To understand why the $\tilde {P}_l$ term for $f_r$ changes sign after some distance downstream, let us take a closer look at its composition. Baj & Buxton (Reference Baj and Buxton2017) defined the term as $\tilde {P}_l = -\sum _m \overline {\tilde {u}^m_i \tilde {u}^l_j} ({\partial \overline {u}_i}/{\partial x_j})$, where $m$ can be any coherent mode selected in the reduced-order representation of the flow including the $l_{th}$ mode. Assuming that the velocity components of the different modes are uncorrelated, i.e. $\overline {\tilde {u}^l_i \tilde {u}^m_j} \approx 0$ for any $l \neq m$, we can say that $\tilde {P}_l \approx -\overline {\tilde {u}^l_i \tilde {u}^l_j} ({\partial \overline {u}_i}/{\partial x_j})$. Next, we can show that the transverse gradient of the streamwise velocity (${\partial \bar {u}}/{\partial y}$) is an order of magnitude stronger than the other gradients, at least in the tip shear layer region. So we can further approximate the term as $\tilde {P}_l \approx -\overline {\tilde {u}^l \tilde {v}^l} ({\partial \bar {u}}/{\partial y})$. In figure 17(a) we show the $\tilde {P}_l$ (without any approximation) field for $f_r$. As can be expected, $\tilde {P}_l$ is concentrated only in the tip shear layer region and the ‘$\boldsymbol {+}$’ sign shows the location where the term changes sign, i.e. the location of the onset of wake recovery ($x_{wr}$). Figure 17(b) shows the $\tilde {P}_l$ field only with the dominant term ($-\overline {\tilde {u}^l \tilde {v}^l} ({\partial \bar {u}}/{\partial y})$) and it looks almost exactly similar to figure 17(a), hence justifying the approximation.

Figure 17.

(a) Mean flow production term ($\tilde {P}_l$) of $f_r$ for $\lambda =6$, (b) shows the leading term of $\tilde {P}_l$. The ‘$\boldsymbol {+}$’ sign marks the location of the sign change.

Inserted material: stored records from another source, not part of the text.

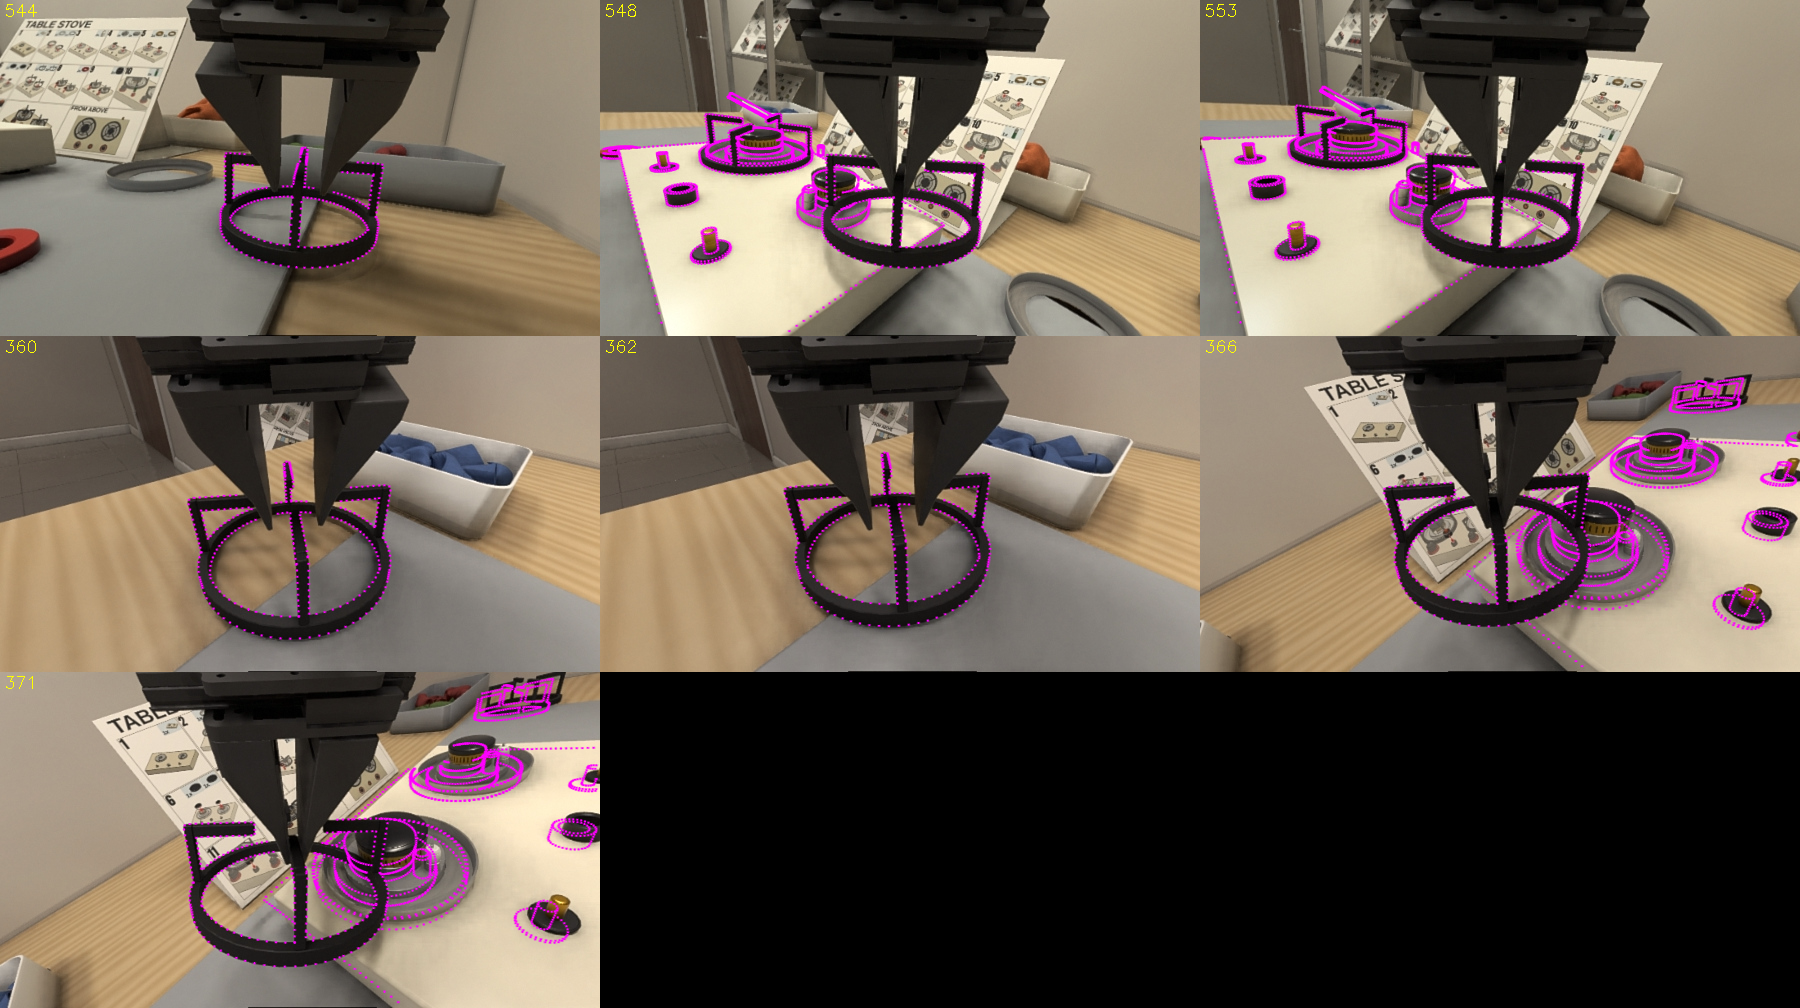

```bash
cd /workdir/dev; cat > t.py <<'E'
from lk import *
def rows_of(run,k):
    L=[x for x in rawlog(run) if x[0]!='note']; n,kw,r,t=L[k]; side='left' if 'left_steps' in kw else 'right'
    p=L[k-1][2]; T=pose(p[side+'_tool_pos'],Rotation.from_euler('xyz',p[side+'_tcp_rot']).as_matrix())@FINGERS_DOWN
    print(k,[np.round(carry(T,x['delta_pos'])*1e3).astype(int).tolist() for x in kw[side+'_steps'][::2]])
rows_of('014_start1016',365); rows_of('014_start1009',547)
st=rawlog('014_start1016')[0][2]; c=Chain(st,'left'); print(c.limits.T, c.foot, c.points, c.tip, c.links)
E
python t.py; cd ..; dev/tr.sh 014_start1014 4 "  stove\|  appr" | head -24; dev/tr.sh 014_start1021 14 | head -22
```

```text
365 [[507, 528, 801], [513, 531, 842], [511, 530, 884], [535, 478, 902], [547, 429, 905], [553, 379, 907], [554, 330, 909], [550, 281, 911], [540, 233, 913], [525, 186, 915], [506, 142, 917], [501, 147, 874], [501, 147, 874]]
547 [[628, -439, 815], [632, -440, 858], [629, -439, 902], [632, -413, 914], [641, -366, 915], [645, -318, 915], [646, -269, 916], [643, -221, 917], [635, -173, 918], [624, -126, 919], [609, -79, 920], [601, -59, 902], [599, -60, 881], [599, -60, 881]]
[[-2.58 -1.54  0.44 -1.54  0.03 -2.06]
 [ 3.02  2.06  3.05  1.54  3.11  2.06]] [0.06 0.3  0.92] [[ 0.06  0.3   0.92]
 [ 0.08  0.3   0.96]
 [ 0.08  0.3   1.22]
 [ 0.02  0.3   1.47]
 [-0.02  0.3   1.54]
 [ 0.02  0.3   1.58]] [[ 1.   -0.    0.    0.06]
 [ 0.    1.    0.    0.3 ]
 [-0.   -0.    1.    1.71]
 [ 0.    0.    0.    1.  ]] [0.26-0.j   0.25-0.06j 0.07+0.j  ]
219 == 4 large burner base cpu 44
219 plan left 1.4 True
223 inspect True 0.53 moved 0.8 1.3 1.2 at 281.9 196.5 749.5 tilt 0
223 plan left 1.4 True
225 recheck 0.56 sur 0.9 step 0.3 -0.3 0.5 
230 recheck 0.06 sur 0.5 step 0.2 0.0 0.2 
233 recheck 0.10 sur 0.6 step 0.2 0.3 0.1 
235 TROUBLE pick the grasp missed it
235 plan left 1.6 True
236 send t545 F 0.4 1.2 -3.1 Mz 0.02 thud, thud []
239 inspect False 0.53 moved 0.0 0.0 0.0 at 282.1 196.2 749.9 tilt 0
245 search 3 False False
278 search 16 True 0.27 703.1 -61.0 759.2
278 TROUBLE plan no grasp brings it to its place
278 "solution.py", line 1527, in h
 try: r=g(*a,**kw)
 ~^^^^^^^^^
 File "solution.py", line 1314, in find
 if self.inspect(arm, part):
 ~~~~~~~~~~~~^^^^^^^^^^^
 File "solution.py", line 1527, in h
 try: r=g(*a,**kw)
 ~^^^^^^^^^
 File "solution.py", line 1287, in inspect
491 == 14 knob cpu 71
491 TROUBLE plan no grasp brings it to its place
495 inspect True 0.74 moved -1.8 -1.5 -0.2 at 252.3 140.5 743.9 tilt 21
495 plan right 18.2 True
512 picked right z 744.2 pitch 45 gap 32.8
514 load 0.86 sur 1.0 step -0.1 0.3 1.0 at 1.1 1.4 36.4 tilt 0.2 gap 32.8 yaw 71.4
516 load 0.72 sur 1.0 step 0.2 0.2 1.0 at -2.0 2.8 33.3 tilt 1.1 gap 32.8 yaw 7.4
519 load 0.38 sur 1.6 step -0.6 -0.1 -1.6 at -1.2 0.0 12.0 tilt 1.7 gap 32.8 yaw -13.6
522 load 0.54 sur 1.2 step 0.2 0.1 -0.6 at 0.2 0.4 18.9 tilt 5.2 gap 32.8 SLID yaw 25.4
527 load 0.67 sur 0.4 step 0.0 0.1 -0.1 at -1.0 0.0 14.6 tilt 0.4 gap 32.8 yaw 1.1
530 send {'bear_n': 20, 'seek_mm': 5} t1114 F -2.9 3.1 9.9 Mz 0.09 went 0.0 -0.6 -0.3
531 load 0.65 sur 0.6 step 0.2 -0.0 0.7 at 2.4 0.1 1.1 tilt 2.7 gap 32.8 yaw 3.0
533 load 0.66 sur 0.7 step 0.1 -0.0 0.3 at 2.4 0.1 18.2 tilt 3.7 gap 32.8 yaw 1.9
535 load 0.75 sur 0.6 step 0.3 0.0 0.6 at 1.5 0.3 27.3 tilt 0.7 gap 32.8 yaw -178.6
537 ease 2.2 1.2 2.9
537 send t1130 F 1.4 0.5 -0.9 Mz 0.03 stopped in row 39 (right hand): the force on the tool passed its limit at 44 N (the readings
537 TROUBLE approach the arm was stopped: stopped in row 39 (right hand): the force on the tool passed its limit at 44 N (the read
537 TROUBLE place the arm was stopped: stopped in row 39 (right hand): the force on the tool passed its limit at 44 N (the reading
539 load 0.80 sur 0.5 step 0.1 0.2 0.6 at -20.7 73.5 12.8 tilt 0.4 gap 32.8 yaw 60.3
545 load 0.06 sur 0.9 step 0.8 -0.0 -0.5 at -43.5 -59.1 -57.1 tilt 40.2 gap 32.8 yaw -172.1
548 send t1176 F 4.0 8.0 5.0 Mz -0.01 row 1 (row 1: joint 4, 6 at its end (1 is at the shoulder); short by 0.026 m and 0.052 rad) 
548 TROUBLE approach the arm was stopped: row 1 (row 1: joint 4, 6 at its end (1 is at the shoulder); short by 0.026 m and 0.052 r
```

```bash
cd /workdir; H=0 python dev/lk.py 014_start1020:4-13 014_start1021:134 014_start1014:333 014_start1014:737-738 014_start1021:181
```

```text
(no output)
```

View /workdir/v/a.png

Now, ${\partial \bar {u}}/{\partial y}$ is always positive in the tip shear layer region. The observed change of sign in $\tilde {P}_l$ thus requires a change in the nature of correlation (negative to positive) between the streamwise and transverse velocity components of $f_r$. This is similar to the observation of Lignarolo et al. (Reference Lignarolo, Ragni, Scarano, Ferreira and Van Bussel2015) for a two-bladed turbine. They argued that the net transport of kinetic energy towards the wake centreline (the component contributing to the wake recovery) due to the periodic motions can be given by the gradients of the kinetic energy flux $-\overline {\tilde {u}^l \tilde {v}^l}\bar {u}$. They further showed that at a certain distance downstream, the orientation/inclination of the tip vortex pair undergoing merging with respect to the streamwise direction changed from negative (${<}90^\circ$) to positive (${>}90^\circ$), resulting in a change in the correlation between the streamwise and transverse velocity component (see figure 17 of Lignarolo et al. Reference Lignarolo, Ragni, Scarano, Ferreira and Van Bussel2015). From figure 1 here and also from supplementary video 2 of Biswas & Buxton (Reference Biswas and Buxton2024), we can see that for $\lambda =6$, the vortex triplet, undergoing merger, changes its inclination at $x/D \approx 1.5$. Consequently, we observe a sign change in the $\tilde {P}_l$ term for $f_r$ at $x/D \approx 1.5$ for $\lambda =6$.